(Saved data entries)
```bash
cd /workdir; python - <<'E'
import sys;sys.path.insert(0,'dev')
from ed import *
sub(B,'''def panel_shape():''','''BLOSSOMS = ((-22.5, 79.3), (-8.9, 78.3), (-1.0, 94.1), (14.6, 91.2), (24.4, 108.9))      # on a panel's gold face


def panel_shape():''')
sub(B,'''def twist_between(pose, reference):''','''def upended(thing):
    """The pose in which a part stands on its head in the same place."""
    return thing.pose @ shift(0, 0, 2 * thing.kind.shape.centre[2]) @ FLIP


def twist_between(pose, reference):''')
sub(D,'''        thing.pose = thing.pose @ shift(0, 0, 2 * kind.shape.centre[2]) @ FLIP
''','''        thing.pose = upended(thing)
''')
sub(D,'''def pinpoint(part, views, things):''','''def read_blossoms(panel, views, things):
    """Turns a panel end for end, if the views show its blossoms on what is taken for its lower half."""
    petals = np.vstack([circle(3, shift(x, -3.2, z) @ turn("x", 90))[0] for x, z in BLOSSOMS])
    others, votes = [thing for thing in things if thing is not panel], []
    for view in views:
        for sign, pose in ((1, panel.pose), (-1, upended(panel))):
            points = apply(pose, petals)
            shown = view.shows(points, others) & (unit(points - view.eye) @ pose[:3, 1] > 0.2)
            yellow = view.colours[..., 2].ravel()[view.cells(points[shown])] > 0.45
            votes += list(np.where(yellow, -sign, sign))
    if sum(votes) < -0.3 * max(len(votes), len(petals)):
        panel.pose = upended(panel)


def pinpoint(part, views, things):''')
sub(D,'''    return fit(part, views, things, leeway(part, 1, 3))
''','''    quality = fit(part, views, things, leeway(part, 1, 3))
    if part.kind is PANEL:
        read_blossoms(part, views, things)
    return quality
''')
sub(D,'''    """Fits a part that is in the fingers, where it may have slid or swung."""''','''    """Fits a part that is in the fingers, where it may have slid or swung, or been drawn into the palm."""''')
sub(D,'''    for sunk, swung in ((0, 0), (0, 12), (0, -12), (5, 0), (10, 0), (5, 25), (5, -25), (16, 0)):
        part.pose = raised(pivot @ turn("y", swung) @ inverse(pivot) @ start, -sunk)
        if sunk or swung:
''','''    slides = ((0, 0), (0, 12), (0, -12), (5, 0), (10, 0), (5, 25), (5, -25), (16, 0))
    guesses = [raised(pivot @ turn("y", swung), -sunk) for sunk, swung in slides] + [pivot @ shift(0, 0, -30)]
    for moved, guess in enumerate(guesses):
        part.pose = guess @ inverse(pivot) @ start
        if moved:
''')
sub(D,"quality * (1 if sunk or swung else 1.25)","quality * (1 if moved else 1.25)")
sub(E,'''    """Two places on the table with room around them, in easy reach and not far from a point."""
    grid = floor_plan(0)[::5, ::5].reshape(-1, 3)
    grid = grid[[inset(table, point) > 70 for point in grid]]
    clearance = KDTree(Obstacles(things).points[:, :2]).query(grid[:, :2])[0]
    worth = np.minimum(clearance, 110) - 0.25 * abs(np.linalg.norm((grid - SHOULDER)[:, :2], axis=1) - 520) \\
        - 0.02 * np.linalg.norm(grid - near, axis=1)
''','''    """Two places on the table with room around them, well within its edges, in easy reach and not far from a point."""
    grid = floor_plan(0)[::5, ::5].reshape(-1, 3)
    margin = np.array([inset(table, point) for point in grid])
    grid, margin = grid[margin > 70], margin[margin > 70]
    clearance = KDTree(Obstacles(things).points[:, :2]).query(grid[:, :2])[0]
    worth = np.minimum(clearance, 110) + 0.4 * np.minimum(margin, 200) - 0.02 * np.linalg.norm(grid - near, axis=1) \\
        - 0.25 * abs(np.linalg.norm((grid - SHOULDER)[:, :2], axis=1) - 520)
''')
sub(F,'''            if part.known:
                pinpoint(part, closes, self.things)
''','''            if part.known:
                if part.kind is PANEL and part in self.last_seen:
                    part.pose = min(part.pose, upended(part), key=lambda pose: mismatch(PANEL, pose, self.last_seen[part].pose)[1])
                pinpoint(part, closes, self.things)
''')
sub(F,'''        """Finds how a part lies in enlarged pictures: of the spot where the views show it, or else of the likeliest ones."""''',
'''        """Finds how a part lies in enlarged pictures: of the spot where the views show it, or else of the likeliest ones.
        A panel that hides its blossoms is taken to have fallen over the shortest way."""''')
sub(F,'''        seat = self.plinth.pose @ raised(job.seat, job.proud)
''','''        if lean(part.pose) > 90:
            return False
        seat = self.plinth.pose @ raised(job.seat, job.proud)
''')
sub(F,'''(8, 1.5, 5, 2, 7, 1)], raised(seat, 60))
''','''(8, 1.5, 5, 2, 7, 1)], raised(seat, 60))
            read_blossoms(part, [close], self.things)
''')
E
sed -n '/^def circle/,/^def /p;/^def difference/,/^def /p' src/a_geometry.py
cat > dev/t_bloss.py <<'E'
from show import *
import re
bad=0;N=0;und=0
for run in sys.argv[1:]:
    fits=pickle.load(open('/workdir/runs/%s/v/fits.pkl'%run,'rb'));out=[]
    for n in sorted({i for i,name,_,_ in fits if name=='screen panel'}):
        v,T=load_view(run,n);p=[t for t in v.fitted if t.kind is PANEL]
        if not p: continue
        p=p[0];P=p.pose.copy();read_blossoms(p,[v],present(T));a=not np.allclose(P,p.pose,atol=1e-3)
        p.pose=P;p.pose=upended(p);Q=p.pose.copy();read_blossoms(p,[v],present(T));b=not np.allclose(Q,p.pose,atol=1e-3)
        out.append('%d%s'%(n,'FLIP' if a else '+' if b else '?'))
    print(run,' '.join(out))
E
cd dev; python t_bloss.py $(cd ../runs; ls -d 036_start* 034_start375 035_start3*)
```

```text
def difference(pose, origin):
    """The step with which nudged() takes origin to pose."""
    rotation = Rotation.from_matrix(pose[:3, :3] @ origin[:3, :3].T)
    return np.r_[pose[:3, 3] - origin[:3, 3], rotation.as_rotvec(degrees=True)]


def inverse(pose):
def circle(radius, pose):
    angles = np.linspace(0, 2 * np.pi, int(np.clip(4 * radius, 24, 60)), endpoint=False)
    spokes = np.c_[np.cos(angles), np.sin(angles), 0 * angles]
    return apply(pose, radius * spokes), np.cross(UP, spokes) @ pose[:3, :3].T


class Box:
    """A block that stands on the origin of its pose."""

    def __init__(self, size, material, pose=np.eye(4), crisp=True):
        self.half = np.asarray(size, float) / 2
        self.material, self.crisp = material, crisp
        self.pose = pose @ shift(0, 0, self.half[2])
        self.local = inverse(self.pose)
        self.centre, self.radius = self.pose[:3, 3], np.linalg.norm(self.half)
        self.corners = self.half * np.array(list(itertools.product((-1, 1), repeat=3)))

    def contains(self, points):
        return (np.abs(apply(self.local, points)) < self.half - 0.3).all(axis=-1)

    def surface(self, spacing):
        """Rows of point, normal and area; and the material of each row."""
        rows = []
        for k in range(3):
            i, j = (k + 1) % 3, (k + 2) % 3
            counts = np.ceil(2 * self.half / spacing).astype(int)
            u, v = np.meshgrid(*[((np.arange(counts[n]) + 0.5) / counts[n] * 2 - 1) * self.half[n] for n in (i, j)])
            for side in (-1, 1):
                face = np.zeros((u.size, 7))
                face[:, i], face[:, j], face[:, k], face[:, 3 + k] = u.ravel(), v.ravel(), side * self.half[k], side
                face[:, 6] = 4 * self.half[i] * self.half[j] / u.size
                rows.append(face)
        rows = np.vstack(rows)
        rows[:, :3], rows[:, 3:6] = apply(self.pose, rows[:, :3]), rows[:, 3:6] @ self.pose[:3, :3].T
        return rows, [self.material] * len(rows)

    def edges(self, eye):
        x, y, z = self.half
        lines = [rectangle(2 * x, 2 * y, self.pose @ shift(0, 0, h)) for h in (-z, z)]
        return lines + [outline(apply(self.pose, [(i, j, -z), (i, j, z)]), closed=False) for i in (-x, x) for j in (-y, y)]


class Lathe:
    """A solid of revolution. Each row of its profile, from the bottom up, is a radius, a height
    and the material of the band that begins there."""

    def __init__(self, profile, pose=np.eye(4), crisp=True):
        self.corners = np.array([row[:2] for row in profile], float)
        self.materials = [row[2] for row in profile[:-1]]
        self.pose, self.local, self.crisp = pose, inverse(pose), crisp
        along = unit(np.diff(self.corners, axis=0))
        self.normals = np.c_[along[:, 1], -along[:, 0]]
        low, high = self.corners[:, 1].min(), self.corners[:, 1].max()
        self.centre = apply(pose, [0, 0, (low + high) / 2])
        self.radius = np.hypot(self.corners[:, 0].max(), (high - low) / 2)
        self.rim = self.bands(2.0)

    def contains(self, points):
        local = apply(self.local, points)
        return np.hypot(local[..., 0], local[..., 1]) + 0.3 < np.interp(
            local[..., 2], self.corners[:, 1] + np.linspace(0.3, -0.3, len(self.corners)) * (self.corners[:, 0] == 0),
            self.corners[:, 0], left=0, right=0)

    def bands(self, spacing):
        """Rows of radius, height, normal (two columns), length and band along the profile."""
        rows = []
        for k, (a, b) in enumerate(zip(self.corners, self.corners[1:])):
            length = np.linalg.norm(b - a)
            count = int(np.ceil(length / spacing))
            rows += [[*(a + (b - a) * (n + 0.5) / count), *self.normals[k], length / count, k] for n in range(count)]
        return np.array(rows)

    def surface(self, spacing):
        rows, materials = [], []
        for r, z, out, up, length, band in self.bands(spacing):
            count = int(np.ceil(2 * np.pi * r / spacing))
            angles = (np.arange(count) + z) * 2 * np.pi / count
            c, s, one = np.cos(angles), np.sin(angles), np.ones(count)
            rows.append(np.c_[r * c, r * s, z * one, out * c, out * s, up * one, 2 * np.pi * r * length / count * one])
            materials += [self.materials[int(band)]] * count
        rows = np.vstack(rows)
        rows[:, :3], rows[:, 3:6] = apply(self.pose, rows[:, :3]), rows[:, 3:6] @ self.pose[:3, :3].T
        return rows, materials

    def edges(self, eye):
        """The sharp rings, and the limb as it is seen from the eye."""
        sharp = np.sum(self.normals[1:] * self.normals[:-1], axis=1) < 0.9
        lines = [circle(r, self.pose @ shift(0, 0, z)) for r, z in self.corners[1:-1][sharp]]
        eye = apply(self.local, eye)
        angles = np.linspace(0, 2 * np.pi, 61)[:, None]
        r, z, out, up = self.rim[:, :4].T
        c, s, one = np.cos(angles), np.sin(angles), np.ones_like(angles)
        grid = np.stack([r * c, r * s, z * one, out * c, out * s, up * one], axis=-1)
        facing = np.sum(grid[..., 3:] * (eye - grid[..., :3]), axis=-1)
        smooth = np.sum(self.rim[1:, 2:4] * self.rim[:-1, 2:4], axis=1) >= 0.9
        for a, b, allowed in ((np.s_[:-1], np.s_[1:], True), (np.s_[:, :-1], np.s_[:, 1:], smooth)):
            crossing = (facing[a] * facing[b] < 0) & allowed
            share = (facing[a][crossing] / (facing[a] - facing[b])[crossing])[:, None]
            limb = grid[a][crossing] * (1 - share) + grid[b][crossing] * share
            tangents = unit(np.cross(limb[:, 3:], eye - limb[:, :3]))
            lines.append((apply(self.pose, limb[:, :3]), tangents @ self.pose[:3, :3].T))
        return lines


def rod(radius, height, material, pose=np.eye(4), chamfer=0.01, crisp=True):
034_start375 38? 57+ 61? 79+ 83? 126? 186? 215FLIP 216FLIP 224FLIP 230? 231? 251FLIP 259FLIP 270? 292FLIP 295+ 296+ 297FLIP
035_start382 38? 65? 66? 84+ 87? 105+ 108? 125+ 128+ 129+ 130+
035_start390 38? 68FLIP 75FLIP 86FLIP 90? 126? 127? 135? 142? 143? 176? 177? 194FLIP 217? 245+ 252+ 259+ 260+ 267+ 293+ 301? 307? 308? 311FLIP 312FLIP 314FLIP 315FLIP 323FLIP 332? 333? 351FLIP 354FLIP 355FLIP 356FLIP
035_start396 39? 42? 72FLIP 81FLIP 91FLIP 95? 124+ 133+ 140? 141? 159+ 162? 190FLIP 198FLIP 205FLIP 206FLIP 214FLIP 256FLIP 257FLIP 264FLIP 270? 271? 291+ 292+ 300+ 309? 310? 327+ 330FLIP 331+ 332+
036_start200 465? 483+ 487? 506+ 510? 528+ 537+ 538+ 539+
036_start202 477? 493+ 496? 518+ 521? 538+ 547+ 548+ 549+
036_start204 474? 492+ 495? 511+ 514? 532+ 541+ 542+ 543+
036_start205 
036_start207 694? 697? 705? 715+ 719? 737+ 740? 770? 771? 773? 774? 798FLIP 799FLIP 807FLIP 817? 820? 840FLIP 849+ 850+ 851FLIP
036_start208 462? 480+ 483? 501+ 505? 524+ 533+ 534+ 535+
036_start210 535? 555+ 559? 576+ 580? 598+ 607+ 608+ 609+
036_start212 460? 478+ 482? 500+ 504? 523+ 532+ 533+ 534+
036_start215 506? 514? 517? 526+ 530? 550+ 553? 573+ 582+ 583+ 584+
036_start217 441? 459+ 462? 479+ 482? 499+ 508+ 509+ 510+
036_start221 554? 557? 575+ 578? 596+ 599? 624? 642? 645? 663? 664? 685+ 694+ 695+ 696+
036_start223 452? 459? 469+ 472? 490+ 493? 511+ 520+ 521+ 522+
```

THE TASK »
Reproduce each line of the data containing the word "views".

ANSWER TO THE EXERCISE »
sub(D,'''def pinpoint(part, views, things):''','''def read_blossoms(panel, views, things):
    """Turns a panel end for end, if the views show its blossoms on what is taken for its lower half."""
    for view in views:
def pinpoint(part, views, things):''')
sub(D,'''    return fit(part, views, things, leeway(part, 1, 3))
''','''    quality = fit(part, views, things, leeway(part, 1, 3))
        read_blossoms(part, views, things)
sub(F,'''        """Finds how a part lies in enlarged pictures: of the spot where the views show it, or else of the likeliest ones."""''',
'''        """Finds how a part lies in enlarged pictures: of the spot where the views show it, or else of the likeliest ones.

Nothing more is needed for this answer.